Potensi Multi Bencana Hidrometeorologis Meningkat, Masyarakat Termasuk di Maluku Diminta Tingkatkan Kewaspadaan

satumalukuID- Badan Meteorologi Klimatologi dan Geofisika (BMKG), mencatat sebagian besar wilayah Indonesia yaitu 94 persen dari 342 zona musim telah memasuki puncak musim hujan, seperti yang telah diprediksikan sejak Oktober 2020 lalu. Di mana puncak musim hujan akan terjadi pada Januari dan Februari 2021. Untuk itu perlu diwaspadai terjadinya cuaca ekstrem.

"Kami mengimbau masyarakat dan seluruh pihak untuk tetap terus mewaspadai potensi cuaca ekstrem yang cenderung meningkat di dalam periode Puncak Musim Hujan ini," kata Kepala BMKG Dwikorita Karnawati dalam konferensi pers secara daring, Minggu (24/1/2021).

Sebagian besar wilayah yang berada pada puncak musim hujan tersebut, kata dia, terutama sebagian Sumatera bagian Selatan, sebagian besar Jawa, sebagian Kalimantan, Bali, Nusa Tenggara, sebagian Sulawesi, sebagian Maluku, sebagian Papua Barat dan bagian selatan Papua.
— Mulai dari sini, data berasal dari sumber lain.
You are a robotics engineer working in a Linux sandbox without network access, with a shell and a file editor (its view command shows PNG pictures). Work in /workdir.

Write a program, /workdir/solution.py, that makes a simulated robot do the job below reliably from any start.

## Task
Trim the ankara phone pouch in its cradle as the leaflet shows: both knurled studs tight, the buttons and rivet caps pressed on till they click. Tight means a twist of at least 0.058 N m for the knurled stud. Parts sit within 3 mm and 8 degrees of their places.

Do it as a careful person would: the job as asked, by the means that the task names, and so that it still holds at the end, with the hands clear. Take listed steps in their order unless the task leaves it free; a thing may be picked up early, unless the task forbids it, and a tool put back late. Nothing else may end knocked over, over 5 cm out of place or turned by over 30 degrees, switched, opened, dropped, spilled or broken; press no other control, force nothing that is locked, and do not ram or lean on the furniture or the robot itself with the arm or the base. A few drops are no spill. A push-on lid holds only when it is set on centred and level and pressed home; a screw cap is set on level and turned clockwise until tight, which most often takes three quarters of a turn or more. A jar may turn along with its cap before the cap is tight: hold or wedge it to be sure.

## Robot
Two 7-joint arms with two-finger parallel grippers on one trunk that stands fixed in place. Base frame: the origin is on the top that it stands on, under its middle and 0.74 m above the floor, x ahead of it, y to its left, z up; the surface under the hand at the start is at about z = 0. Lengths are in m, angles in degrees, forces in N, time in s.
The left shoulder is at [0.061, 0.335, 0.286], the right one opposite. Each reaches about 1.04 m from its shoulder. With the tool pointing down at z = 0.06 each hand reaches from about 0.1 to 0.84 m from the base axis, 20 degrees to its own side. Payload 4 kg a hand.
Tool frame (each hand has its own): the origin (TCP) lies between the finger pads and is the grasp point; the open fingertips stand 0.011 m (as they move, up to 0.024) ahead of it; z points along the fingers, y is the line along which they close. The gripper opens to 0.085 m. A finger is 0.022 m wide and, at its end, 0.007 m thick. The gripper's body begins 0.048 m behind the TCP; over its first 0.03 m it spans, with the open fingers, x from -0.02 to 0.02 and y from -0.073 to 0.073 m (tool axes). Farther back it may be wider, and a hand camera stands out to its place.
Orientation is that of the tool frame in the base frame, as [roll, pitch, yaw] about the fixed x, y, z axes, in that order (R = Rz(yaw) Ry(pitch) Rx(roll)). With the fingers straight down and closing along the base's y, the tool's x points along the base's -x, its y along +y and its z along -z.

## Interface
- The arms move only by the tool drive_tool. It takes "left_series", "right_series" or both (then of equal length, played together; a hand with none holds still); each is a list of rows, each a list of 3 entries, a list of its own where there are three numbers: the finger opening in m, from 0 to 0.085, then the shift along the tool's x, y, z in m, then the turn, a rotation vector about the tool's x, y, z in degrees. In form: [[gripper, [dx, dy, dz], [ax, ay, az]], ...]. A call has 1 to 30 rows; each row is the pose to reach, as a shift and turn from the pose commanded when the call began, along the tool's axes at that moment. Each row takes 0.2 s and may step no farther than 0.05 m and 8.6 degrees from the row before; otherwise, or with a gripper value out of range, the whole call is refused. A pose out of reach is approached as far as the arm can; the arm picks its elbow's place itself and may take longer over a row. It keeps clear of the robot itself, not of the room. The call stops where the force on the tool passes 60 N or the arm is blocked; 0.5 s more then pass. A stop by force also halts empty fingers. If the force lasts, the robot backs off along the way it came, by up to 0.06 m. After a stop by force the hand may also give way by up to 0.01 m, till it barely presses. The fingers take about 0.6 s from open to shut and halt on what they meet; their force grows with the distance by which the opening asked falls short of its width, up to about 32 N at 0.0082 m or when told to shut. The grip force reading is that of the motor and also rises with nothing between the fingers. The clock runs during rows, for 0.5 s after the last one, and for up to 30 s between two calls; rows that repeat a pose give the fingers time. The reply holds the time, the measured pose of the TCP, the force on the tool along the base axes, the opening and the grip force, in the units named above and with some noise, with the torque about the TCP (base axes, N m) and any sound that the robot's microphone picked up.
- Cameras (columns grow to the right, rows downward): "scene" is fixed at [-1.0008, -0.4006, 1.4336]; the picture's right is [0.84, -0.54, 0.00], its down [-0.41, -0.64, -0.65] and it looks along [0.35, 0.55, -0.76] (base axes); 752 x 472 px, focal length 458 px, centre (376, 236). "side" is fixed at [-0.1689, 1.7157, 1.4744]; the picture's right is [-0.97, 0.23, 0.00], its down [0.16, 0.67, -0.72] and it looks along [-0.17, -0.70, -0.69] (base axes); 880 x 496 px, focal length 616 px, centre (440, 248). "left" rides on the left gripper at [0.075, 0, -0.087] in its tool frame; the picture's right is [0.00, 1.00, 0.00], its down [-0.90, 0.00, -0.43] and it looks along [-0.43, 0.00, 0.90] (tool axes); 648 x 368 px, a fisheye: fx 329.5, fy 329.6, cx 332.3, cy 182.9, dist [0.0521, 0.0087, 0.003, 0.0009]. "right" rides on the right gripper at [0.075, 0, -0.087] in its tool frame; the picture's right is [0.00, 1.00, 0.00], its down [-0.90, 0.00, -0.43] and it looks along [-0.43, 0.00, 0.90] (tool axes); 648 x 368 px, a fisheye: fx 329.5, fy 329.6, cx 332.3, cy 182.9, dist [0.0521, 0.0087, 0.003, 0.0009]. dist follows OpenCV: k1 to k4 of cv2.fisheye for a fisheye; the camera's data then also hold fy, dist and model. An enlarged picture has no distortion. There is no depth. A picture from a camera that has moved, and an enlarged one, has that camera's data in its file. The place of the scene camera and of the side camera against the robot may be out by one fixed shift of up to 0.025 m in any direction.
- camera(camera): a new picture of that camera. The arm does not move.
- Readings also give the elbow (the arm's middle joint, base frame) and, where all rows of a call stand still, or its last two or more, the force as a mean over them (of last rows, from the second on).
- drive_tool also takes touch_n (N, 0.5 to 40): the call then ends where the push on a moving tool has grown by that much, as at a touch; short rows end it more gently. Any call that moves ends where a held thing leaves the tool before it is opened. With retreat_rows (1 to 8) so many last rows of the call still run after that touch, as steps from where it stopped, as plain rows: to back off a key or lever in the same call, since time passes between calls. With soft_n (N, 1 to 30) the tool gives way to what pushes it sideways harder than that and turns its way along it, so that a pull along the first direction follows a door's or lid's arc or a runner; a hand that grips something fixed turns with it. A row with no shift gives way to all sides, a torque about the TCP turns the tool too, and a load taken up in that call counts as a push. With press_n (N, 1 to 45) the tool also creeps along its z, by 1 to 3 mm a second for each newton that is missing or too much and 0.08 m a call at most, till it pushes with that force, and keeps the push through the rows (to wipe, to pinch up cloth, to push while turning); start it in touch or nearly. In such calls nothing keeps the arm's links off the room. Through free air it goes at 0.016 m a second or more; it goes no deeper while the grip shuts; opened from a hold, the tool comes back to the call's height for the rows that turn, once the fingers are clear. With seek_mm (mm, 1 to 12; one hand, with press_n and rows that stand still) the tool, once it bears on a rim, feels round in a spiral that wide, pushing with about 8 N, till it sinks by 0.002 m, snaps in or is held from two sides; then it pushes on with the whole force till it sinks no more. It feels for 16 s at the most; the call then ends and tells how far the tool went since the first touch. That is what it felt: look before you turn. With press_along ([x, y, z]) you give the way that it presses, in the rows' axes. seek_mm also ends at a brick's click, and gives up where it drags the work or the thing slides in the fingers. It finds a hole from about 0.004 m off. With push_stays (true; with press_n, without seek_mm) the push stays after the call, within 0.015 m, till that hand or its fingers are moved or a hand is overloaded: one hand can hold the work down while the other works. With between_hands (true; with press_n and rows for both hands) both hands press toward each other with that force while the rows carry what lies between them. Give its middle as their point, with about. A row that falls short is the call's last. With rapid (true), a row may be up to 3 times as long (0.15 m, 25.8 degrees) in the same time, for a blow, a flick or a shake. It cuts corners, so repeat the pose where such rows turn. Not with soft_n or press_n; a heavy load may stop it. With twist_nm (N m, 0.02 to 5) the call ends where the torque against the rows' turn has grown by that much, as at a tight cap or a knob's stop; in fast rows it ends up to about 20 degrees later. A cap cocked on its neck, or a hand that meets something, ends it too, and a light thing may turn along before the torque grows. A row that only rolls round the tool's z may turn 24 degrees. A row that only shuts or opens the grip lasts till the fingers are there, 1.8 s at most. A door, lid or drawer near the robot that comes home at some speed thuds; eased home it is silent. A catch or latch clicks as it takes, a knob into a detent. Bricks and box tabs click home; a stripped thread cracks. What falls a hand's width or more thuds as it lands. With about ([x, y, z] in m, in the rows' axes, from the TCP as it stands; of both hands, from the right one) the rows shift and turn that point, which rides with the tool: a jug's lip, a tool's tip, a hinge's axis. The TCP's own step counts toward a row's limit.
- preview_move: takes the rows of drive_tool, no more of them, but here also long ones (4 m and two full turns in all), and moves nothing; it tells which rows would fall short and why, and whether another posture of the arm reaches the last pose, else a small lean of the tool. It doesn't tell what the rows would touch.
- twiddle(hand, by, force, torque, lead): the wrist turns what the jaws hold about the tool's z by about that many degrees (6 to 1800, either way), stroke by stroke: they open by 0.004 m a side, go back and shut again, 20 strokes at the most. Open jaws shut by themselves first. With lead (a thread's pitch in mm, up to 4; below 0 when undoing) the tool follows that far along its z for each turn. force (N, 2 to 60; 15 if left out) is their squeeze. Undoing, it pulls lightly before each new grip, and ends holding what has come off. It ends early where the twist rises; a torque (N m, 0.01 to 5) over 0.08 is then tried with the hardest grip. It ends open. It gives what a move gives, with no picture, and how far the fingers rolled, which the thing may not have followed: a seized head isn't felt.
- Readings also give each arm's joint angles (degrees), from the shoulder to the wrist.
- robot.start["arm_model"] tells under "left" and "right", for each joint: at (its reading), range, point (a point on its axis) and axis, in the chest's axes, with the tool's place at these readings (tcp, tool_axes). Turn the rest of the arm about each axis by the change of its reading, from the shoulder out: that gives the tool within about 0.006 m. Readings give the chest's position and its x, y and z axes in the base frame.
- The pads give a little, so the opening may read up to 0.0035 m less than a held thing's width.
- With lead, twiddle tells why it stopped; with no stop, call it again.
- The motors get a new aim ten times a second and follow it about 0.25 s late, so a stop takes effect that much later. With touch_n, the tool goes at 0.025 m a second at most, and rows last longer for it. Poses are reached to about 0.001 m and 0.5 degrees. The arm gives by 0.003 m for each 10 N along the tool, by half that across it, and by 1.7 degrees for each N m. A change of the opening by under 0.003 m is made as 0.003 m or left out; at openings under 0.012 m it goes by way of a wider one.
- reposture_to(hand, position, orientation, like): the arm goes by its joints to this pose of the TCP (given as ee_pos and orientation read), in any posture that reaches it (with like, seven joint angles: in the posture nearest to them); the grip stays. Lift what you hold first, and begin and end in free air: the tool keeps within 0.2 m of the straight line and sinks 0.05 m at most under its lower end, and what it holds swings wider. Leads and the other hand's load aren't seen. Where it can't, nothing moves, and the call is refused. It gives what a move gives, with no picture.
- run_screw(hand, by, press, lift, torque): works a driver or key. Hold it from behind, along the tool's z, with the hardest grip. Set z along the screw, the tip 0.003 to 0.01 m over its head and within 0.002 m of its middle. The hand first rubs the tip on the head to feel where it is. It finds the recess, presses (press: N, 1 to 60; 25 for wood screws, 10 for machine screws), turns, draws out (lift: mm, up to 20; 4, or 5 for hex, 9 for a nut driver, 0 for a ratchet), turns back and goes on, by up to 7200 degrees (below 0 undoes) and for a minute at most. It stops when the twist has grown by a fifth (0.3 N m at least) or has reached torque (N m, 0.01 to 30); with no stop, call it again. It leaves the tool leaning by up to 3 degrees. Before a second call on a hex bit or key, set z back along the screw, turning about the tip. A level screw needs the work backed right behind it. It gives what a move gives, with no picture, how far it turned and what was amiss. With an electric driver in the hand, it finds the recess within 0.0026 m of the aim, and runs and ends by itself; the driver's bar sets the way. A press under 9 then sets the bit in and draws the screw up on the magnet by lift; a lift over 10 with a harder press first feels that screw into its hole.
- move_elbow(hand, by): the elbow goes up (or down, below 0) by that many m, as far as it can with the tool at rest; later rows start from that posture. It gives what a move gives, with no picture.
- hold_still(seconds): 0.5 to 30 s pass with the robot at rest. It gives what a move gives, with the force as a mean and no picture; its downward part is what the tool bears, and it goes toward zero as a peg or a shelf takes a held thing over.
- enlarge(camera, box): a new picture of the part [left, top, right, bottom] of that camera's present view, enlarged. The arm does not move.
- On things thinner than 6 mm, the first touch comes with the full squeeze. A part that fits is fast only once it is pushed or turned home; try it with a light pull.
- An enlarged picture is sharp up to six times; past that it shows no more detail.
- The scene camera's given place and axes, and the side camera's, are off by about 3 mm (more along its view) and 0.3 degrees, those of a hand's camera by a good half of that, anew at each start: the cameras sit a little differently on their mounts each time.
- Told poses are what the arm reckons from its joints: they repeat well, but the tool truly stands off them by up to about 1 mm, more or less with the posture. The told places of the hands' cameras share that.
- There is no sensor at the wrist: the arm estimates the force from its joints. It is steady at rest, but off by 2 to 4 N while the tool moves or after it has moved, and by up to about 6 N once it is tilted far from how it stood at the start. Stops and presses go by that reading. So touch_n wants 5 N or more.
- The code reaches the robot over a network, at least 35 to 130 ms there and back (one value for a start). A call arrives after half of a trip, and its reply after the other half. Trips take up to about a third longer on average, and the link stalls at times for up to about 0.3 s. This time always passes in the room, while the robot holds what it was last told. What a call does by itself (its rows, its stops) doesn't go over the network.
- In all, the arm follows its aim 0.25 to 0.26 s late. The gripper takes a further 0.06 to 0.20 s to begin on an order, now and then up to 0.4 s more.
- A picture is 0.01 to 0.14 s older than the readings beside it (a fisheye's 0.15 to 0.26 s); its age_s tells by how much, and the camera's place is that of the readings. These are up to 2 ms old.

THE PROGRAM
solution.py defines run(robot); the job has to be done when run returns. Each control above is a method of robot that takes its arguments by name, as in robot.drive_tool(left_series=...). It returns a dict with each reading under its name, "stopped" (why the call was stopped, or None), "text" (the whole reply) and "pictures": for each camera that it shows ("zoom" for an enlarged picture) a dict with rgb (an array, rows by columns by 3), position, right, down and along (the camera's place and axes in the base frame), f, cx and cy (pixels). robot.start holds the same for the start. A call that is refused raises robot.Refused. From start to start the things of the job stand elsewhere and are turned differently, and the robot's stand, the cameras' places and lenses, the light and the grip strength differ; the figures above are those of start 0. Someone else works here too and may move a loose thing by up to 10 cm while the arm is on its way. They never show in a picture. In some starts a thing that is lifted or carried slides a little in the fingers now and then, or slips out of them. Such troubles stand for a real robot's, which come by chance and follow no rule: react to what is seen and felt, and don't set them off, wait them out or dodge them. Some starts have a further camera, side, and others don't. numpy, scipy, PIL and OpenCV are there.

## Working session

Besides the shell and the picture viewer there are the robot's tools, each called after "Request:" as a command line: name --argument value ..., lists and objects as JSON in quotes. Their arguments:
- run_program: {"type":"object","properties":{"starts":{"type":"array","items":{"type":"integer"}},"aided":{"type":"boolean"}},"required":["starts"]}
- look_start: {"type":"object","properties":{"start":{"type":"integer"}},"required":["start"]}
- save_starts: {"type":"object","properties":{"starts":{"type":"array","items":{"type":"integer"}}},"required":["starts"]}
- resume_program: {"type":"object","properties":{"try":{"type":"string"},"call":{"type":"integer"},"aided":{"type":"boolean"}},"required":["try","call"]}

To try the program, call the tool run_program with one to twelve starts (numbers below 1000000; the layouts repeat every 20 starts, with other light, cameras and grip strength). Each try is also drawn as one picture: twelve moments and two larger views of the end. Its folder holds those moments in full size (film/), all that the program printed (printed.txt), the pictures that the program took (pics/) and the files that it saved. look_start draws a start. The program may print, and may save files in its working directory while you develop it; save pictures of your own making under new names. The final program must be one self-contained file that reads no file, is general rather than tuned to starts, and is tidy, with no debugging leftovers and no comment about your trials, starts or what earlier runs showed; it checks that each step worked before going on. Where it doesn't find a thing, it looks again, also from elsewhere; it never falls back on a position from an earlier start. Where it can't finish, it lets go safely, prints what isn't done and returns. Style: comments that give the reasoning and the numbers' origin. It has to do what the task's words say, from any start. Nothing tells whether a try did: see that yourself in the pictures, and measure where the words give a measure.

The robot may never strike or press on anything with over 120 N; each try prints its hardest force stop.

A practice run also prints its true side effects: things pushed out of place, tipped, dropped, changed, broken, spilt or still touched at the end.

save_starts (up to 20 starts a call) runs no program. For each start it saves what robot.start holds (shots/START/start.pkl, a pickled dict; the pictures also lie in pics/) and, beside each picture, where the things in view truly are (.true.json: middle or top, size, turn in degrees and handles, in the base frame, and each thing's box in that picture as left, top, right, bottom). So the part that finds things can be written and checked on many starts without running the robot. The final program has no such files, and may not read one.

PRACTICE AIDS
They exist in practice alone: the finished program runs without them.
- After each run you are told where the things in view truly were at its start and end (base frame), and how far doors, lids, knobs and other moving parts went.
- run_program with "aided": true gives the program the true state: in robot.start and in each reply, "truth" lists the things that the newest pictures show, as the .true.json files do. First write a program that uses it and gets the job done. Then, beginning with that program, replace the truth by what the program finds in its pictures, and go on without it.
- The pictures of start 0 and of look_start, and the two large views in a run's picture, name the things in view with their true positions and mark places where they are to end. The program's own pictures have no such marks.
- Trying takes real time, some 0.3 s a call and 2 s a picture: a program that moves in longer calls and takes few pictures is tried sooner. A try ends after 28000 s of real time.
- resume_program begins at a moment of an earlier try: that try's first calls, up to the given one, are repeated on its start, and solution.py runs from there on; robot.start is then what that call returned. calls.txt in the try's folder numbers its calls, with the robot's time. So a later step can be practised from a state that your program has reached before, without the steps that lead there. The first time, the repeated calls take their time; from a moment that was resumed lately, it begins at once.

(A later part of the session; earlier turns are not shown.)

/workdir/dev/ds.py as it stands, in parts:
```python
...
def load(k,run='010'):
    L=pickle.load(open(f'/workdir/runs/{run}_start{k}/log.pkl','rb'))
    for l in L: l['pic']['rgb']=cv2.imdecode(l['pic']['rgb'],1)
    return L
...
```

Puncak musim hujan di wilayah tersebut diperkirakan akan berlangsung hingga Februari 2021.

Pada periode musim hujan dan puncak musim hujan ini juga sering terjadi peristiwa cuaca ekstrem dengan curah hujan kategori lebat hingga sangat lebat. Dari faktor-faktor pengendali iklim di wilayah Indonesia, saat ini yang sedang aktif berpengaruh adalah Monsoon Asia. Daerah Konvergensi Antar Tropis (ITCZ) memperlihatkan anomali yang  mengarah pada penguatan curah hujan tinggi di sebagian besar wilayah Indonesia.

Deputi Bidang Meteorologi Guswanto mengatakan, peningkatan trend curah hujan ekstrem ini selain dipicu oleh fenomena dan atau gangguan skala iklim, dikaitkan juga sebagai dampak perubahan iklim. Hasil kajian untuk wilayah Jakarta menunjukkan bahwa frekuensi kejadian hujan tinggi yang semakin meningkat (Siswanto dkk, 2015).

"Dari pengamatan BMKG walaupun curah hujan berada pada tingkat sedang, namun masih berpotensi menimbulkan bencana hidrometeorologi. Hal ini tergantung pada daya dukung lingkungan dalam merespons kondisi curah hujan," kata Guswanto.

BMKG menganalisis pada Dasarian II Januari 2021, Indeks ENSO masih menunjukkan kategori La Nina Moderat. Di mana beberapa institusi meteorologi internasional juga memprediksikan La Nina dapat bertahan hingga Juni 2021. Sedangkan Indeks Dipole Mode berada pada kategori Netral dan umumnya diprediksi tetap pada kategori Netral sampai dengan Mei 2021.

Selama periode Januari-Februari ini, aktifitas Monsun Asia masih cukup aktif. Kondisi tersebut masih dapat berpotensi diperkuat dengan adanya fenomena seruakan dingin dari Asia yang dapat berdampak pada penguatan potensi pertumbuhan awan hujan terutama d wilayah Indonesia bagian barat.

Lebih lanjut dia mengatakan, kondisi dinamika atmosfer yang tidak stabil dalam beberapa hari ke depan dapat berpotensi meningkatkan pertumbuhan awan hujan di beberapa wilayah Indonesia.

“Untuk sepekan ke depan, sinyal fenomena gelombang atmosfer seperti MJO, Gelombang Rossby Ekuatorial, Gelombang Kelvin teridentifikasi masih cukup berkontribusi signifikan terhadap peningkatan potensi hujan di wilayah Indonesia terutama di wilayah Indonesia sebelah selatan ekuator seperti wilayah Sumatera Selatan, Jawa-Bali-Nusa Tenggara, Kalimantan Selatan, Sulawesi Selatan, Sulawesi Tenggara,” terangnya.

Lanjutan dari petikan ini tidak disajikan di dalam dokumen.